The device is fully self-contained. The user can perform all necessary file operations from the web UI:

  • Monaco Script Editor: A professional-grade code editor is built into the UI for writing and editing PowerShell scripts with proper syntax highlighting.

  • Save/Load/Delete Scripts: Scripts can be saved by name to the SD card, listed in a dropdown menu, and loaded back into the editor for execution or modification.

  • File Manager: A dedicated page allows the user to browse the entire SD card, view file contents, delete items, and create new files or directories.

d. On-Device Status Display

The attached LCD screen provides a scrolling, real-time log of the device’s own boot sequence and critical status changes, such as WiFi connection and server initialization. This allows for quick, “headless” diagnostics.

4. The Workflow: A Typical Use Case

This example demonstrates how the features work together in a typical security audit scenario.

  1. Deployment: An operator plugs the device into an authorized target computer. The device boots, connects to the pre-configured WiFi network, and displays its IP address on the LCD screen.

  2. Connection: The operator, from their own machine on the same network, navigates to the device’s IP address in a web browser.

  3. Reconnaissance: The operator loads a pre-saved Get-SysInfo.txt script into the editor and clicks “Execute on Target.” The script runs on the target PC, gathers system details, and sends them back as a JSON payload. The “System Information” panel in the web UI instantly populates with the target’s hostname, user, OS version, etc.

  4. Analysis: The operator sees that the current user is not an administrator. They know that privilege escalation scripts will fail and they need to operate within standard user permissions.

  5. AI-Powered Payload Generation: The operator goes to the “AI Assistant” card (using the default DuckDuckGo provider) and types the prompt: “Generate a PowerShell script that searches the user’s Desktop for files containing the word ‘password’ and sends the list of filenames back to the feedback endpoint.”

  6. Execution and Exfiltration: The AI returns a ready-to-use PowerShell script. The operator copies it into the script editor and clicks “Execute on Target.”

  7. Monitoring: As the script runs, the list of matching filenames appears, line-by-line, in the “Live Command Output” panel, confirming the success of the operation. Throughout this process, the “Incoming Request Log” shows all the /execute and /feedback requests being made.

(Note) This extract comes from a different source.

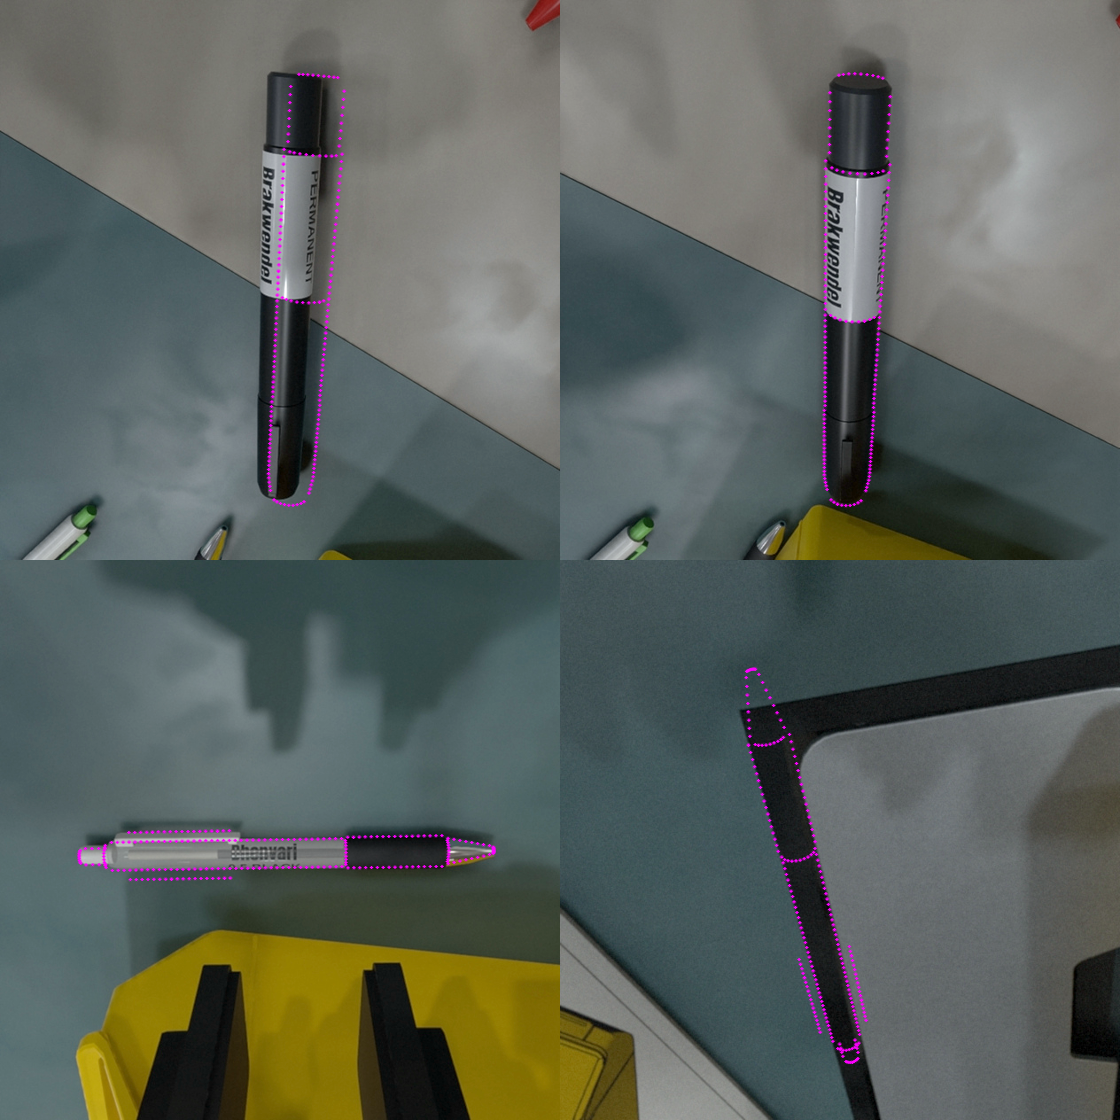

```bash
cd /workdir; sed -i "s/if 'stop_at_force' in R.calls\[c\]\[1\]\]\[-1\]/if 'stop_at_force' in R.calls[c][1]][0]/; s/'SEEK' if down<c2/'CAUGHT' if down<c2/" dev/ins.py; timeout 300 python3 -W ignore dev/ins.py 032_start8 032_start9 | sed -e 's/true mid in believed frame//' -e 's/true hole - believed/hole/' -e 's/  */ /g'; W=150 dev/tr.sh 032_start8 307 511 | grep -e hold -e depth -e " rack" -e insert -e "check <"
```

5. Use Cases & Ethical Considerations

a. Use Cases

  • Penetration Testing & Red Teaming: The primary use case. It allows security professionals to simulate a physical access attack (e.g., via a malicious USB stick) and then pivot to a remote operation, testing a company’s defenses against both. The AI allows for rapid adaptation to the target environment.

  • System Auditing and Compliance: An auditor can use the device to run scripts that check for misconfigurations, weak security settings, or unauthorized software on multiple machines in a network.

  • Automated IT Administration: An IT administrator could use the device to automate repetitive tasks on computers that require physical access, such as running diagnostic scripts, configuring settings, or installing software.

  • Security Education and Research: It serves as a powerful, all-in-one platform for learning about HID attacks, web servers, C2 infrastructure, and API integration in a controlled environment.